Signal and information processing for sensing systems group · Santiago Marco
Current smart instrumentation using multi-sensors and/or spectrometers provides a wealth of data that requires sophisticated signal and data processing approaches to extract the hidden information.
In this context, we are interested in intelligent chemical instruments for the detection of volatile compounds and smells. These systems can be based on an array of nonspecific chemical sensors with a pattern recognition engine, taking inspiration from the olfactory system. Some spectrometries, e.g. Ion Mobility Spectrometry, are capable of very fast analysis with good detection limits but poor selectivity.
Our group develops algorithmic solutions for the automatic processing of Gas Sensor Array, Gas Chromatography – Ion Mobility Spectrometry (IMS) and Gas Chromatography – Mass Spectrometry (GC-MS) data for metabolomics and food samples.

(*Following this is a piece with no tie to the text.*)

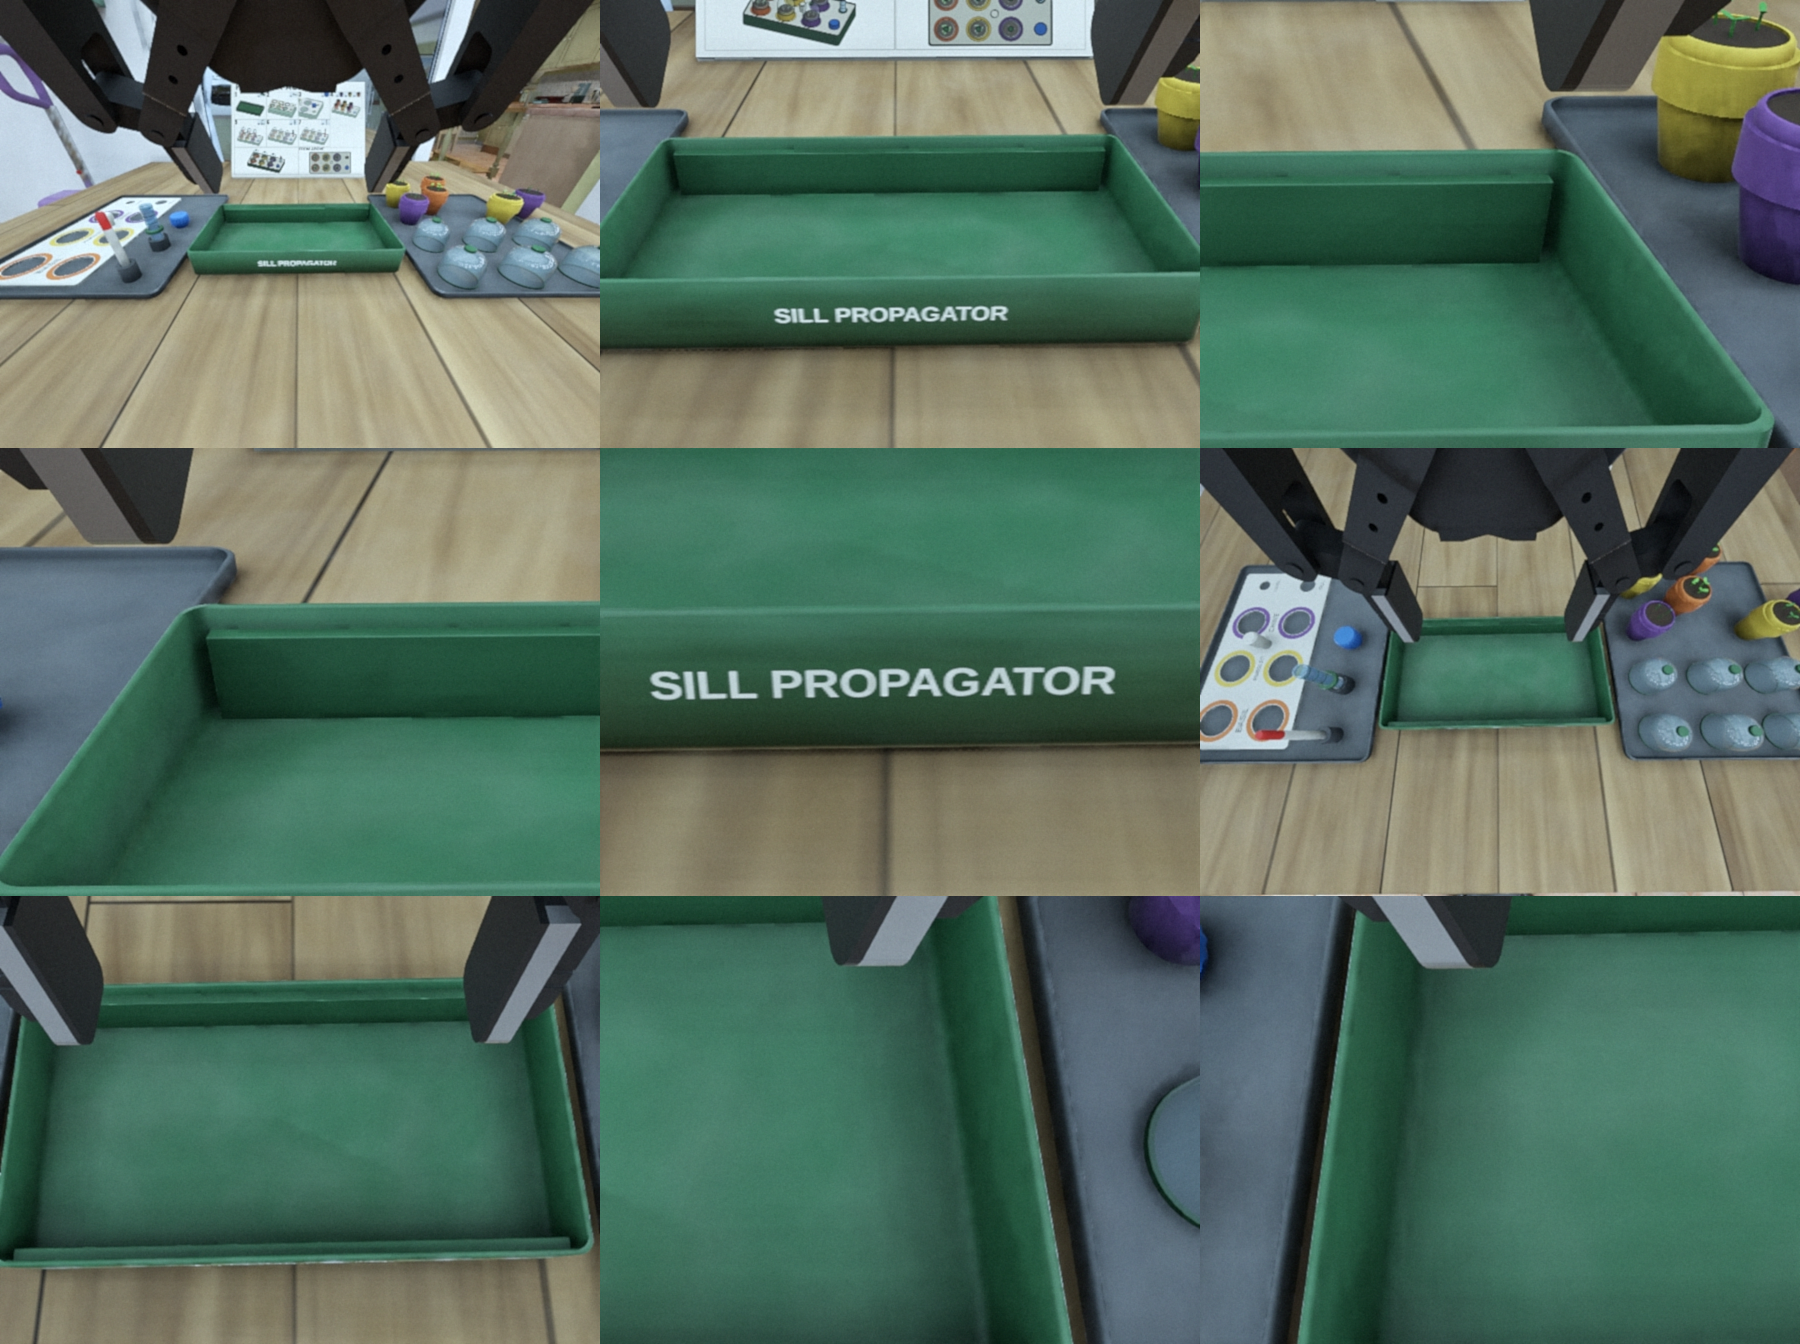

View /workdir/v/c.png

In the present PhD thesis, the intention is to develop a device for human augmented olfaction. The device will have the form of an ergonomic mask that a human may wear. When wearing this mask, the human will be able to smell odourless substances, or he will be able to smell odorous emissions that are remote. Using this mask, the human with augmented olfaction capabilities will be able to detect the presence of hazardous odourless volatiles or gases, or he will be able to pilot a drone and report on the odor intensity distribution in the areas under surveillance. In such a way, it will be possible to have an odorous impression relative to areas that cannot be safely reached by humans. The main idea behind is the possibility to combine or connect electronic noses and olfactory displays in a single system. Beyond basic functionality, the project will propose figures of merit to be able to have specifications for this type of novel devices. Special attention will be devoted to portability aspects of the developed instrumentation so it can be easily embedded in the mask-
The PhD student will be in charge of doing a survey on artificial olfaction and olfactory displays technologies. He/She will build tailored electronic systems for the application and implementing the right signal and data processing algorithms for the sensor signals and for the automatic control of the olfactory display. He/She will envision scenarios to show new capabilities that humans can undertake when having augmented olfaction capabilities. This will consider two aspects: smelling odorless compounds and smell remote odors. Beyond the engineering aspects the candidate will also explore the fundamental aspects related to understanding odor coding by biological and artificial olfactory systems. Aspects related to odor receptor ranges, distribution of sensitivities and mixture effects will be explored both with simulations and practical experiments.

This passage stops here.